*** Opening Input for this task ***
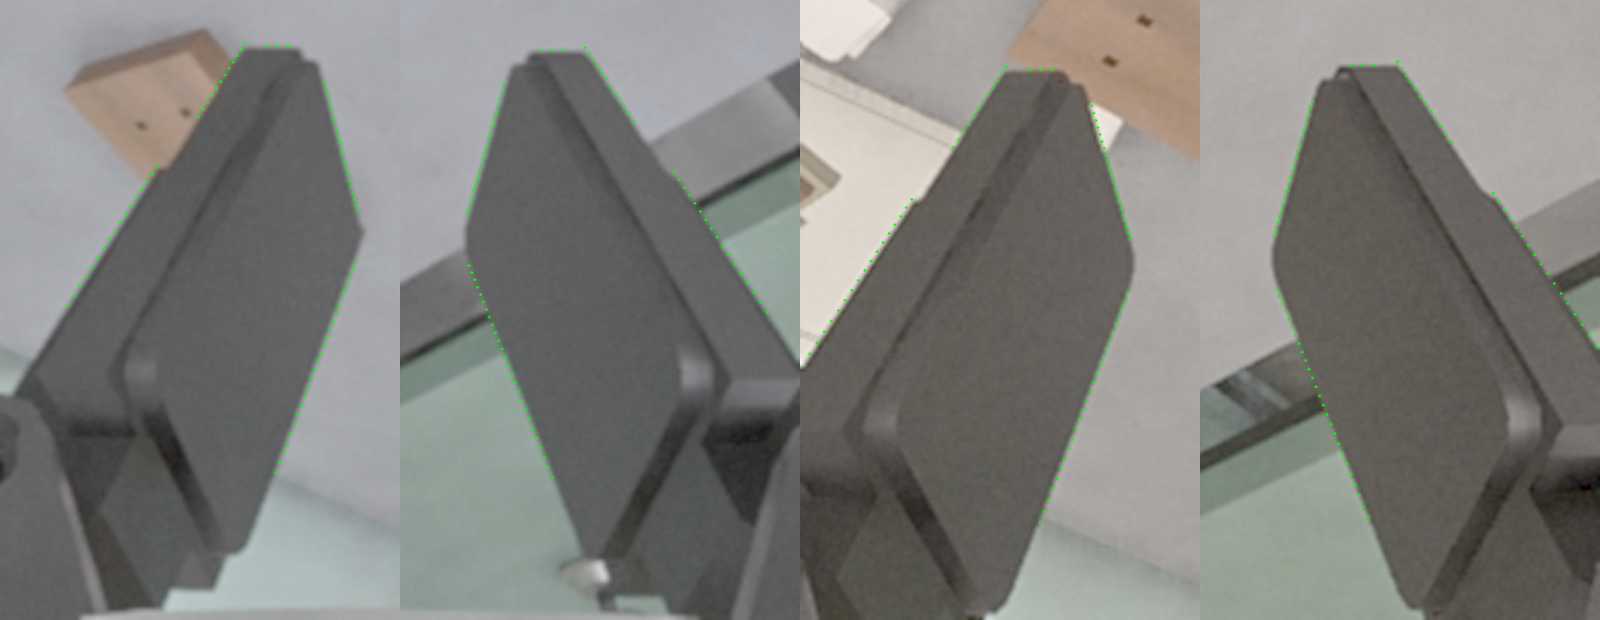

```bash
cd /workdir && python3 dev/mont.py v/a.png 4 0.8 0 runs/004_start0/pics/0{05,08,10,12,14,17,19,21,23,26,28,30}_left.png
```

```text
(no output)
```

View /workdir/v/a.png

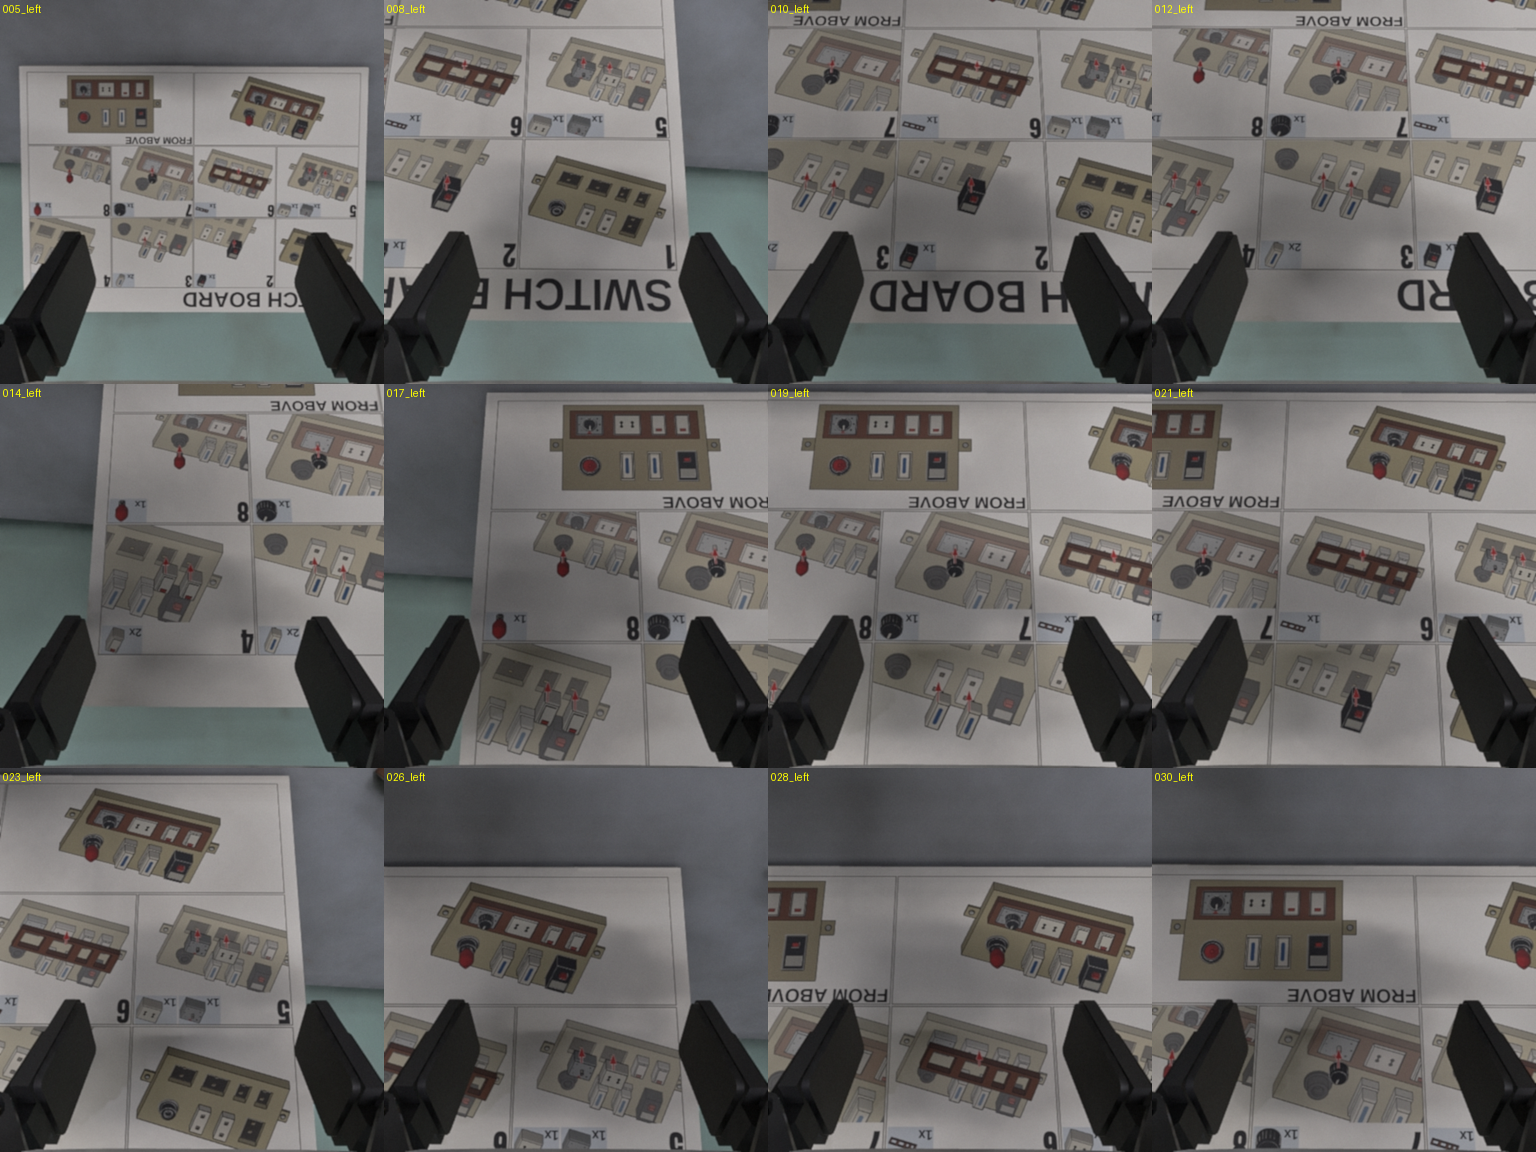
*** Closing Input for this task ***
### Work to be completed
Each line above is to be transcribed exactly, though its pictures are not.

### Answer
```bash
cd /workdir && python3 dev/mont.py v/a.png 4 0.8 0 runs/004_start0/pics/0{05,08,10,12,14,17,19,21,23,26,28,30}_left.png
```

```text
(no output)
```

View /workdir/v/a.png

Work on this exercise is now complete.